FBI Takes Down Alert on Chip & PIN Credit Cards
The FBI posted an online advisory about vulnerabilities with new chip-enabled credit cards, but then removed the message, less than a day later, following concerns from US bankers that back chip cards.
The FBI didn't offer any comment on what happened to the original post, which raised the need for PIN (personal identification number) security included chip-embedded cards. Use of a PIN instead of a customer's signature to bolster a chip card has become a heated battle between the nation's major retailers, which back a PIN, and powerful credit card companies and the major banks they support, which back signatures.
The American Bankers Association contacted the FBI urging it to revise and clarify its original post, which was in the form of a public service announcement (PSA), to reduce confusion over the use of PINs with chip cards.
"We saw the PSA and spoke to the FBI after we saw it and we thought it was not really reflective of the US marketplace and thought there would have been some level of confusion with the use of PIN," said Doug Johnson, senior vice president of payments and cybersecurity policy at the ABA. Johnson said it seemed likely the FBI would revise its PSA, but he had no idea when.
Spokeswomen for both Visa and MasterCard said that the FBI was expected to revise the original statement, and had no further comment.
Of all the major card companies, Visa, notably, has supported having consumers provide a signature instead of a PIN to secure an in-store payment with a new chip card.
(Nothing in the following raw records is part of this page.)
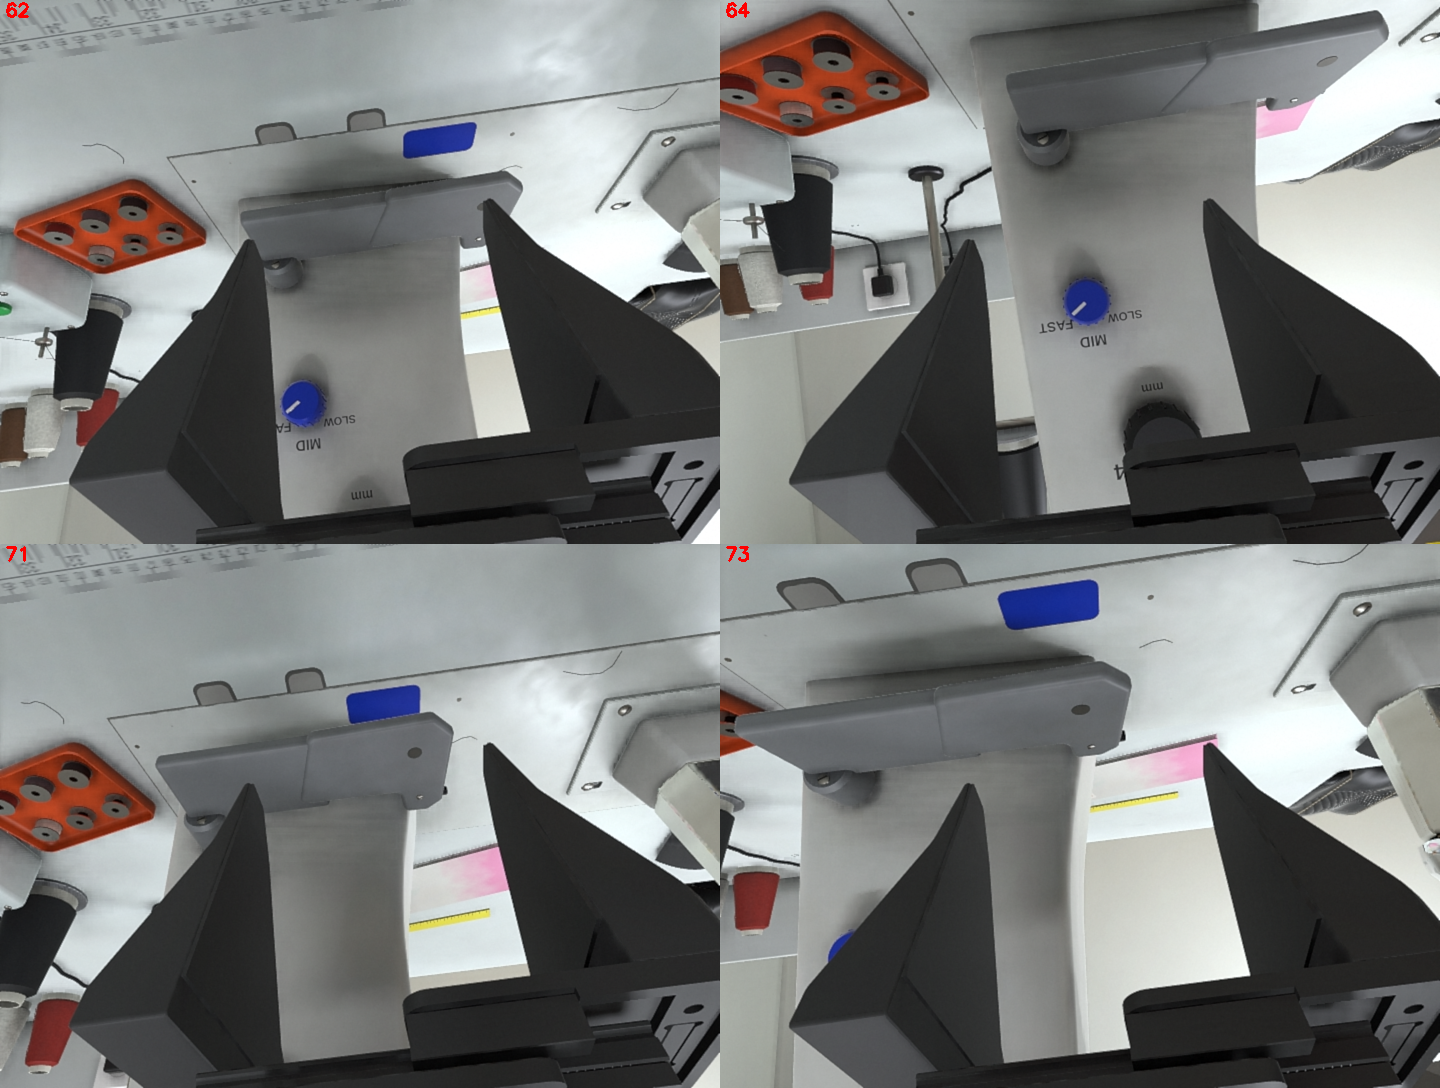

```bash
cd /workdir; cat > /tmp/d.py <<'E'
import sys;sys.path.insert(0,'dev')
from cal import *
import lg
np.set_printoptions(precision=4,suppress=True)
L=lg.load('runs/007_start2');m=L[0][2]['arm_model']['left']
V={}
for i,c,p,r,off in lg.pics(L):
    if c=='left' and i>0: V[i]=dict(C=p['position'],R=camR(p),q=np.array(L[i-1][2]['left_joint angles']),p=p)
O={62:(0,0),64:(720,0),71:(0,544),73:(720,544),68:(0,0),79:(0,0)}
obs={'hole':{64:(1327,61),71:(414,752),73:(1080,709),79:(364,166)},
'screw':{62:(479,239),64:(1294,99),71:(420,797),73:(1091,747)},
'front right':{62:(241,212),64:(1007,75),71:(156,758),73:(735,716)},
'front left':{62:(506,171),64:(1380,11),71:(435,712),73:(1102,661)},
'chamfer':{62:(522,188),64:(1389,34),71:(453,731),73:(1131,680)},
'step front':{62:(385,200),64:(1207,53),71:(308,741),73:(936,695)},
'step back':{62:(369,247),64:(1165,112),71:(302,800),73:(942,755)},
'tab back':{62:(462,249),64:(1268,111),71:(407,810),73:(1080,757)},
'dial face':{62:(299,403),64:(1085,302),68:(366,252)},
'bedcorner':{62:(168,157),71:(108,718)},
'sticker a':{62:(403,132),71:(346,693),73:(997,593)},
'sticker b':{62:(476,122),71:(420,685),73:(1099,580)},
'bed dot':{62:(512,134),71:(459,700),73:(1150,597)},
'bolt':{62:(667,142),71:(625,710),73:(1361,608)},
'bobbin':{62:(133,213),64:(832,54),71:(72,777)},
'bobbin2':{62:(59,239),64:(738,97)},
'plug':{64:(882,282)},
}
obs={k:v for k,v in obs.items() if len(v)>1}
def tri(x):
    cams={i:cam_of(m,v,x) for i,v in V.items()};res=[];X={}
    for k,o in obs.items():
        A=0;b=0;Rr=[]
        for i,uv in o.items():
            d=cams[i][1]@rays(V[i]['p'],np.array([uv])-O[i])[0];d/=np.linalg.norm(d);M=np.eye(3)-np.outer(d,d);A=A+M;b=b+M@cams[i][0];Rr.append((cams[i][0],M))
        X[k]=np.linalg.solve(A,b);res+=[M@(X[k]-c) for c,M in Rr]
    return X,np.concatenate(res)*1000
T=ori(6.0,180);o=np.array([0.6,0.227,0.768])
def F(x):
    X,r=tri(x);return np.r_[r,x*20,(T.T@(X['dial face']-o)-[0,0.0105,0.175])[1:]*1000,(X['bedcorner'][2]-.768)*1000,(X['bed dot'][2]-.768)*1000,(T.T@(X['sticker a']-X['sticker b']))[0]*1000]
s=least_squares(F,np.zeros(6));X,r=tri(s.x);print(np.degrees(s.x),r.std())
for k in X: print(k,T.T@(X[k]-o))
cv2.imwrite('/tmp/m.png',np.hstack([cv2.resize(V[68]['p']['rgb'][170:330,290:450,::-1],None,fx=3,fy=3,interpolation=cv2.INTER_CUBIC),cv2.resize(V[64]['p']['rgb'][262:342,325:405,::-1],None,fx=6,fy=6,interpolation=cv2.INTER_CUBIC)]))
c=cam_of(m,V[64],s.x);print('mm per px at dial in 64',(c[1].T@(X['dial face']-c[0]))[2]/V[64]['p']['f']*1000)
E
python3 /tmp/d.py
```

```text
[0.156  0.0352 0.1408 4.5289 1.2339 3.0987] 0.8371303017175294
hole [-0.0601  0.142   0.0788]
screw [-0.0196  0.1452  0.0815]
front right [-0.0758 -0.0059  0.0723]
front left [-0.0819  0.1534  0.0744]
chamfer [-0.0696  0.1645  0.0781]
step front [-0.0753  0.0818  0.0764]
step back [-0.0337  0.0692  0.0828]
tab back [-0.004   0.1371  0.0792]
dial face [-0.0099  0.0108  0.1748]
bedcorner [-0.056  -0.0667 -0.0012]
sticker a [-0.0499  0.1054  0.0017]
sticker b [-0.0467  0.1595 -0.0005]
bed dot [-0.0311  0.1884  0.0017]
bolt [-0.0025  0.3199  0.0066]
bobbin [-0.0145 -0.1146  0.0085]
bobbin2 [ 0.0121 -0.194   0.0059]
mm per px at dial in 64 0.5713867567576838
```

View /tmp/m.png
Retailers, including the National Retail Federation and the Merchant Advisory Group have supported the use of a PIN with the chip-embedded card to improve security.
"Retailers have long argued that PINs are essential to providing cardholders with the security that they deserve," said Brian Dodge, executive vice president of the Retail Industry Leaders Association. Reacting to the FBI's original alert, which has since been removed, he said it was a "wake-up call to the banks and card networks that continue to stand in the way of making PIN authentication the standard in the US just as it has been around the world for years."
But Johnson asserted that PINs won't be used in the US. "PIN is not going to be adopted in the US," Johnson flatly said.
The purpose of the chip on newer cards is to prevent counterfeit fraud when thieves steal card data from merchants' computer servers and manufacture fake cards with stolen 16-digit card numbers and four-digit expiration dates. Because the chip allows a unique code to be used with each transaction, it is difficult for thieves to steal card numbers from merchants' servers.
Johnson added it is also considered "extremely hard" for fraudsters to manufacture a credit card with an embedded computer chip. The original FBI announcement "suggested a chip card is easy to replicate, which it is not," he said. If credit card numbers are somehow stolen from a merchant's database, a fraudster could conceivably imprint an account number on a magnetic stripe on a new card. However, a newer point-of-sale terminal could detect that it should have been a chip card, not a magnetic stripe card, and would deny the transaction, he said.
A lost or stolen chip card can still be used fraudulently by a thief in a store purchase or by phone or online, an event that retailers believe use of a PIN will prevent. However, only about 5% of card fraud comes from stolen or lost cards, Johnson said. In its original message, the FBI pointed out vulnerabilities with chip cards, including that chip cards still have magnetic stripes that are vulnerable to thieves.